Ele andava muito abatido por causa do escândalo de ter acobertado Célia.
Depois de ser finalmente libertado sob fiança, voltou para casa e foi repreendido por seus pais.
Seu filho, antes tão comportado, começou a causar problemas novamente.
Ora brigava na escola, ora usava o poder da família para intimidar os outros.
Ele já estava no centro das atenções da mídia, e quando descobriram que seu filho, Heitor Lemos, também era um valentão, a imprensa publicou uma série de reportagens.
Nos últimos tempos, as ações do Grupo Lemos caíram drasticamente devido às más decisões de seu presidente, e a empresa estava à beira da falência.
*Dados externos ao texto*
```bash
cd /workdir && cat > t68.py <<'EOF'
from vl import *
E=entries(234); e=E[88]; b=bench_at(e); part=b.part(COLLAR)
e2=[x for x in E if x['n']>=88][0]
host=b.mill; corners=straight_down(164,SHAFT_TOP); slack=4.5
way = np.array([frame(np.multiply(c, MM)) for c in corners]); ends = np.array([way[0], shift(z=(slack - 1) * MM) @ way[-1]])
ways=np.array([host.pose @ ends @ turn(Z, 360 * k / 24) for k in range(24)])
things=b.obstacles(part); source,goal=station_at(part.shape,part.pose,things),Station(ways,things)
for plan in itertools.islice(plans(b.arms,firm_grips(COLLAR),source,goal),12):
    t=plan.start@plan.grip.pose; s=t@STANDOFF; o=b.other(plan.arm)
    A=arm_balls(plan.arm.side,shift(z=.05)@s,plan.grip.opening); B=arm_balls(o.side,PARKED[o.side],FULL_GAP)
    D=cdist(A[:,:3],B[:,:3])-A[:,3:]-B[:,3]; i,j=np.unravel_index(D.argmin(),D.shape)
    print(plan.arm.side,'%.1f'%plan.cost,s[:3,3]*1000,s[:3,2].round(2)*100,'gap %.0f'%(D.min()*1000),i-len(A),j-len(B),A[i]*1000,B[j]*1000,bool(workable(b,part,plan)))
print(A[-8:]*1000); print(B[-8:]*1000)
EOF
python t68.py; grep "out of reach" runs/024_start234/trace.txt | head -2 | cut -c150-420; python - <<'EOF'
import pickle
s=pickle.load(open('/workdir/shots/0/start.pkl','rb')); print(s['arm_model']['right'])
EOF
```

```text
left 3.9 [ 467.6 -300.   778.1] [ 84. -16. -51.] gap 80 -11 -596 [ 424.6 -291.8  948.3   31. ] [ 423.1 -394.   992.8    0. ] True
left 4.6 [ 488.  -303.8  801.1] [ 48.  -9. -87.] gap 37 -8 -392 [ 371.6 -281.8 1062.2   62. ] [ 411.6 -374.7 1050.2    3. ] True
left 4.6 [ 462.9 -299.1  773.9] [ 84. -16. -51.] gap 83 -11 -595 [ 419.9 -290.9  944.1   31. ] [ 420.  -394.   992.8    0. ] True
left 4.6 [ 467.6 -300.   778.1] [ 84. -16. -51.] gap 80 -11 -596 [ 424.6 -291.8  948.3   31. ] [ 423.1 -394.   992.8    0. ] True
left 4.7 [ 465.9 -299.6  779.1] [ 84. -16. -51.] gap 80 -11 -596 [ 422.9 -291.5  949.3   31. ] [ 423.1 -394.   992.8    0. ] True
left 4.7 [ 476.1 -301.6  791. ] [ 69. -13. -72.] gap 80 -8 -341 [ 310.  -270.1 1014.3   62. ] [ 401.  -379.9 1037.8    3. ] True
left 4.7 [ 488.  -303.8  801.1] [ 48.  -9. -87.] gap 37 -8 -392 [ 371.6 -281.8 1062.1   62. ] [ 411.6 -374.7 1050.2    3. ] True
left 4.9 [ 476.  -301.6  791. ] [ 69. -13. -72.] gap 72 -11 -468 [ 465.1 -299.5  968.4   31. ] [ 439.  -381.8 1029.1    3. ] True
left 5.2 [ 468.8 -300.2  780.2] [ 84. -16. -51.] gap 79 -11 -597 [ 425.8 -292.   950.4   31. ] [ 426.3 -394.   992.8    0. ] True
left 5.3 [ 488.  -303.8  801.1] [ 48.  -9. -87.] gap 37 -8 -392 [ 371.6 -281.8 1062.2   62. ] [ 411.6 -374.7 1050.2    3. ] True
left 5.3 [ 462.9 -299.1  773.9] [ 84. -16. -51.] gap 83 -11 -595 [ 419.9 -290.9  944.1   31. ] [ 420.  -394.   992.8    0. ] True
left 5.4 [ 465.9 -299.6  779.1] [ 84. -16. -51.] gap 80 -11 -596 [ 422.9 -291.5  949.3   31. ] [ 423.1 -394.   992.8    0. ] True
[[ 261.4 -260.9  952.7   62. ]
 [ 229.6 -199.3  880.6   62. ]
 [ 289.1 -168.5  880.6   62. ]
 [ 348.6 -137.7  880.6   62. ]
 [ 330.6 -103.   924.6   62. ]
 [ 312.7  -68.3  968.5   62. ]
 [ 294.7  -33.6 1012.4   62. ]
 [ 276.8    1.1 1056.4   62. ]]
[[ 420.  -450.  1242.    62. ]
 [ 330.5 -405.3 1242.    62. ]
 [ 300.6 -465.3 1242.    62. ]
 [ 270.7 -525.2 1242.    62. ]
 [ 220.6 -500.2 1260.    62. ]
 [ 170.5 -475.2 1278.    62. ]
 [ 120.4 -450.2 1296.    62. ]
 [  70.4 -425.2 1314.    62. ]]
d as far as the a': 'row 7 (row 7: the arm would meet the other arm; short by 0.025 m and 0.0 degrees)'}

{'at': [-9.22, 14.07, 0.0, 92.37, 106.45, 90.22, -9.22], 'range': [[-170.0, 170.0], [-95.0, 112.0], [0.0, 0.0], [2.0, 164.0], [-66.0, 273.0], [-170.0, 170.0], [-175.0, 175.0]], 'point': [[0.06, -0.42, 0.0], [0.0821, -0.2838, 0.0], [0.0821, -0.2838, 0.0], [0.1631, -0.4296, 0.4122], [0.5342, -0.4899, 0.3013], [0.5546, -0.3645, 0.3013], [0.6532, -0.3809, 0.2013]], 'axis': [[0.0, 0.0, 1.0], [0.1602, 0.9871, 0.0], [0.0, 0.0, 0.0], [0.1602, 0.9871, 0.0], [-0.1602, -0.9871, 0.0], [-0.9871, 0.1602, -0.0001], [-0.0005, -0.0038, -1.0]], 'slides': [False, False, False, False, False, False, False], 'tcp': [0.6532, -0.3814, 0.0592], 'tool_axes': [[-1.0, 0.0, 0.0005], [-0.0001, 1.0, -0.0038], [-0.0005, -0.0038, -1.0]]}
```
Plínio trancou o filho rebelde na casa da família Lemos e começou a se dedicar aos negócios da empresa.
Já que não foi condenado, ainda havia esperança de salvar a empresa.
Os acionistas o pressionavam para eleger um novo presidente.
Mas o Grupo Lemos era o legado da família Lemos, e ele precisava protegê-lo.
Em meio a esse desespero, um parceiro de negócios do País D o procurou, trazendo uma proposta muito vantajosa.
Tão vantajosa que poderia salvar todo o Grupo Lemos.
Ele marcou uma reunião com o parceiro para a noite de sexta-feira.
Víctor reservou um camarote e aguardou, tranquilo e confiante, a chegada de Plínio.
Quando Plínio chegou com Heitor, Víctor estava bebendo chá calmamente.
Seu rosto era extremamente enganador: uma aparência de intelectual, de pele pálida como porcelana.
Seus gestos eram nobres e elegantes, e até mesmo ao cumprimentar Plínio e seu filho, sua voz era gentil.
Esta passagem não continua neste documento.